Changing Fear

From time to time, I submit personal essays to magazines. Sometimes they publish them, sometimes they don’t. Sometimes, when they don’t, I’m left with an essay that was of a particular time and can’t be resubmitted elsewhere. This is one of those essays. I wrote it in February 2013 when I was extremely pregnant but it didn’t quite hit the mark for the magazine. It seemed a shame to abandon it entirely, so I thought I’d stick it up here.

There is a stage of giving birth called Transition. That’s right, with a capital T. It’s when you move from regular contractions, in between which you can rest, mop your brow and say things like “Whew!”, to actual, proper, pushing a person out of your body. Transition is the part when you are most likely to go bananas. You might find yourself swearing at your partner, weeping helplessly or deciding that you urgently require a sixteen-piece orchestra to accompany your labour.

I am currently in a different sort of Transition: the period between starting maternity leave and having a baby. In many ways, it is lovely. I spend my days swimming, cuddling my cats and doing yoga.

On the other hand, constantly wondering if a baby is about to fall out of you is disconcerting. Every visit to the loo, every dart of back pain, each (teeny and ladylike) bottom parp prompts the question “Is this it?” And so far it hasn’t been, but at some point it will be and I will become a mum.

This is terrifying. From Marmee in Little Women to the indefatigable Marge Simpson, popular culture says mothers always know what to do for the best. Can I, as a non-fictional mum, possibly live up to such expectations?

Probably not, but I’m starting to believe I might not be the Inexplicable Mum Who Can’t. Pregnancy has been a fantastic lesson in the pointlessness of fear and the importance of trusting my instinct.

The fact is, I’m a big feartie – a useful Scottish word for someone lacking courage. The list of things I have not done because I was scared is lengthy, embarrassing and constantly expanding. For example:

– despite being a nerdy kid with an interest in public policy, I didn’t apply to the civil service because I might have had to work abroad: too scary.

– I didn’t accept my dream job when I was offered it after university, because I’d already taken a post elsewhere and was afraid of looking unreliable.

– And the other day, I didn’t ask for bread with my lasagne in a deli, even though the menu said it should have been included, because I was frightened I’d look greedy.  I am not kidding. Somewhere in my brain lurks a genuine belief that the server would have put down his spoon, stared at me in outrage and hissed “You want bread as well as lasagne? For the same price? You intemperate hog!”

Clearly, this is insane. But pregnancy is showing me that it is also unnecessary. In contrast to the paralysis caused by my permanent intellectual fears,  my body has cracked on with making a human being without the slightest hesitation.
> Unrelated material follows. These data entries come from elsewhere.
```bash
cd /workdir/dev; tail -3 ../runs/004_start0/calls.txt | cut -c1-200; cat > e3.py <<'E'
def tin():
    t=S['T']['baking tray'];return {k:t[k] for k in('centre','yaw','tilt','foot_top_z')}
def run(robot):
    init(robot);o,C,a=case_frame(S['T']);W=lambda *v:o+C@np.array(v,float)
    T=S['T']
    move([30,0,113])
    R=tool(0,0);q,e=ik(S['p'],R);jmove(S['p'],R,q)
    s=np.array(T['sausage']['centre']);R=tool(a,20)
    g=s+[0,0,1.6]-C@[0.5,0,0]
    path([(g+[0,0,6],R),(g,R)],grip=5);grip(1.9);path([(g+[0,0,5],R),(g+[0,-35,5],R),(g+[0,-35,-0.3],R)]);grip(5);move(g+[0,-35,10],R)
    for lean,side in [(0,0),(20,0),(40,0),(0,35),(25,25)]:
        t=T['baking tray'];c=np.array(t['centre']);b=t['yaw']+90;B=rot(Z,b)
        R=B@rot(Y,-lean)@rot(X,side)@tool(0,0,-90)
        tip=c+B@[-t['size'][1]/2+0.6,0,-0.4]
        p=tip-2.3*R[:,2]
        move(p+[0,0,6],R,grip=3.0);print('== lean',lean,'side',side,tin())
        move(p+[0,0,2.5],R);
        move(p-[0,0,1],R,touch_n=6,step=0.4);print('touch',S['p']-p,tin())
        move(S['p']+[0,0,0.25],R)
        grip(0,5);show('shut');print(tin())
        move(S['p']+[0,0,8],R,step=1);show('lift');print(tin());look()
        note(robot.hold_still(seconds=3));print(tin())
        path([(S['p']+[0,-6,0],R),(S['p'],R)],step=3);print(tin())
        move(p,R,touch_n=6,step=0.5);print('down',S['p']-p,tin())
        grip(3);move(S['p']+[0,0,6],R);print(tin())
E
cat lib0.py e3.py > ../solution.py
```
From the earliest days of my pregnancy, when my abdomen ached and my innards felt suddenly leaden, my anatomy has uttered a metaphorical “Right-ho!” and unbelievably, miraculously, turned out to know exactly what it is doing.

Without the aid of a project plan, risk analysis or spreadsheet, my previously unremarkable body has built ears, kidneys, nostrils, kneecaps, toenails and all the other constituent parts of a person. It has imbued them with life, so that I now spend quite a lot of the day going “Oof!” as my baby wedges his or her foot beneath my ribs, or watching my belly gently roll as a brand new person wriggles around inside me.

All of this is making me question my panic-based approach to life thus far. If it turns out that I actually know, instinctively, how to make a baby, then what else can I do without difficulty? Maybe I won’t be a disaster as a mum. Maybe a combination of hormones, instinct and newfound confidence will get me through.  Maybe I’ll even turn out to be good at it.

It seems unlikely. But then, life is unlikely right now. Recently, I found myself in a circle of mums and babies, singing Old MacDonald Had a Farm and learning hand signals for the names of animals, such as cat, dog and cow.

As I bashfully warbled, “With a moo moo here, and a moo moo there”, I couldn’t help reflecting that the week before, I had been a manager, in charge of a department and a budget. Now I was miming imaginary  cow horns. What have I done? How will I cope?

This sort of sudden consternation has since been christened “having a moo moment” by a friend from antenatal class. But it’s exactly the sort of thinking that my body is teaching me to abandon. The fact is, I will cope. I will cope with giving birth, even if I swear and scream and demand an orchestral accompaniment. I will cope with motherhood. I will cope with going back to work, and finding ways to fit the things I love into my new life.